Moscow Announces Successful Trial of Reactor-Driven Storm Petrel Weapon
The nation has evaluated the atomic-propelled Burevestnik strategic weapon, as stated by the country's leading commander.
"We have executed a extended flight of a atomic-propelled weapon and it traveled a 8,700-mile distance, which is not the maximum," Senior Military Leader the general informed the Russian leader in a televised meeting.
The low-flying experimental weapon, originally disclosed in the past decade, has been hailed as having a potentially unlimited range and the capacity to bypass defensive systems.
International analysts have in the past questioned over the projectile's tactical importance and Moscow's assertions of having successfully tested it.
The president declared that a "concluding effective evaluation" of the missile had been conducted in the previous year, but the statement could not be independently verified. Of over a dozen recorded evaluations, only two had partial success since 2016, based on an arms control campaign group.
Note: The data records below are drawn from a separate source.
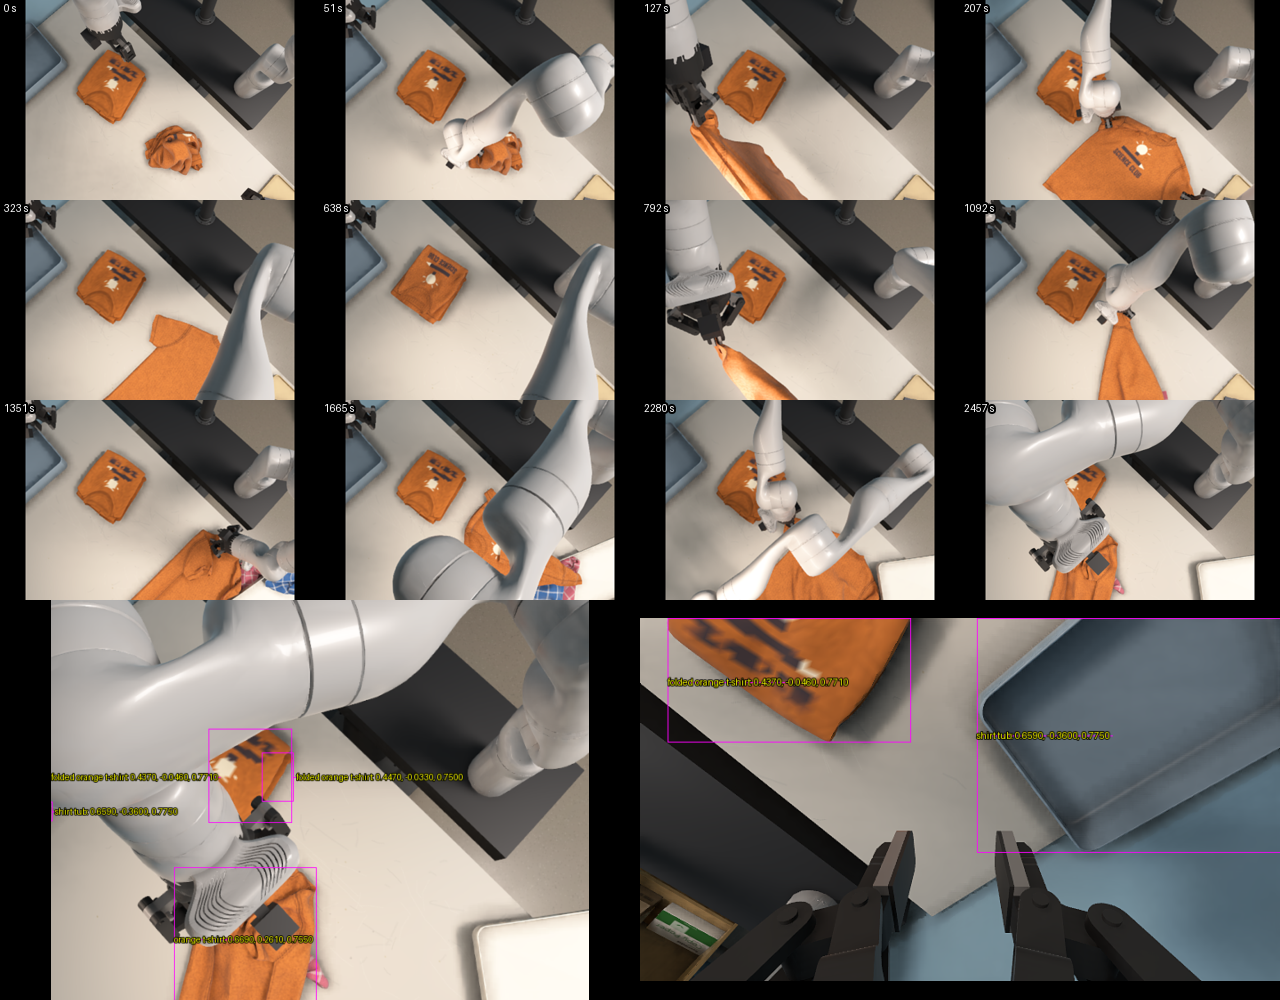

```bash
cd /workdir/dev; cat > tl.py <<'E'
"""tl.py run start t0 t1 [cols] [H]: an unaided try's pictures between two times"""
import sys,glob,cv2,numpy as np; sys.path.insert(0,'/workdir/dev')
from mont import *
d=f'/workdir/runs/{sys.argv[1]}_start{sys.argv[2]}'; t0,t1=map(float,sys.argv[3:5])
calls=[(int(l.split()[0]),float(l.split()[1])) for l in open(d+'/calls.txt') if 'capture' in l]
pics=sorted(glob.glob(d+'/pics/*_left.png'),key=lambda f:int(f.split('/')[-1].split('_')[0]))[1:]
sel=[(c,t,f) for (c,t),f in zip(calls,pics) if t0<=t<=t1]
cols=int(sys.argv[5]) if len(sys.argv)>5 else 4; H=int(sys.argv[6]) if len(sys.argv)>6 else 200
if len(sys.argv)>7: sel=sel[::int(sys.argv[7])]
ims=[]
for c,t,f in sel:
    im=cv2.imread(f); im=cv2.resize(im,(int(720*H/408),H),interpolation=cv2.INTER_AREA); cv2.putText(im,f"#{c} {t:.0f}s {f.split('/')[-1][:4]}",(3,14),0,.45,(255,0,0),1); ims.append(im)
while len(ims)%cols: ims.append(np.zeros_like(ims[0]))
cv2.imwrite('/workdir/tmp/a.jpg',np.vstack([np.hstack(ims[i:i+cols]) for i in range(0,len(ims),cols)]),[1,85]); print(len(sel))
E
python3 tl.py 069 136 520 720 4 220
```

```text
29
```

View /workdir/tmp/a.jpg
The military leader said the weapon was in the sky for a significant duration during the evaluation on the specified date.
He noted the projectile's ascent and directional control were assessed and were found to be up to specification, according to a national news agency.
"As a result, it exhibited superior performance to bypass anti-missile and aerial protection," the news agency reported the official as saying.
The projectile's application has been the topic of vigorous discussion in military and defence circles since it was initially revealed in the past decade.
A recent analysis by a American military analysis unit concluded: "A nuclear-powered cruise missile would give Russia a distinctive armament with intercontinental range capability."
Nonetheless, as a foreign policy research organization observed the same year, Russia encounters considerable difficulties in developing a functional system.
"Its entry into the state's inventory likely depends not only on surmounting the substantial engineering obstacle of securing the consistent operation of the nuclear-propulsion unit," analysts stated.
"There occurred numerous flight-test failures, and an accident leading to several deaths."
A armed forces periodical cited in the report asserts the weapon has a flight distance of between 10,000 and 20,000km, allowing "the projectile to be based across the country and still be equipped to strike objectives in the American territory."
The corresponding source also explains the projectile can travel as low as 50 to 100 metres above ground, rendering it challenging for aerial protection systems to engage.
The weapon, referred to as Skyfall by an international defence pact, is considered powered by a reactor system, which is supposed to commence operation after initial propulsion units have propelled it into the air.
An examination by a news agency recently pinpointed a site 475km above the capital as the possible firing point of the weapon.
Utilizing space-based photos from last summer, an expert reported to the agency he had detected several deployment sites under construction at the location.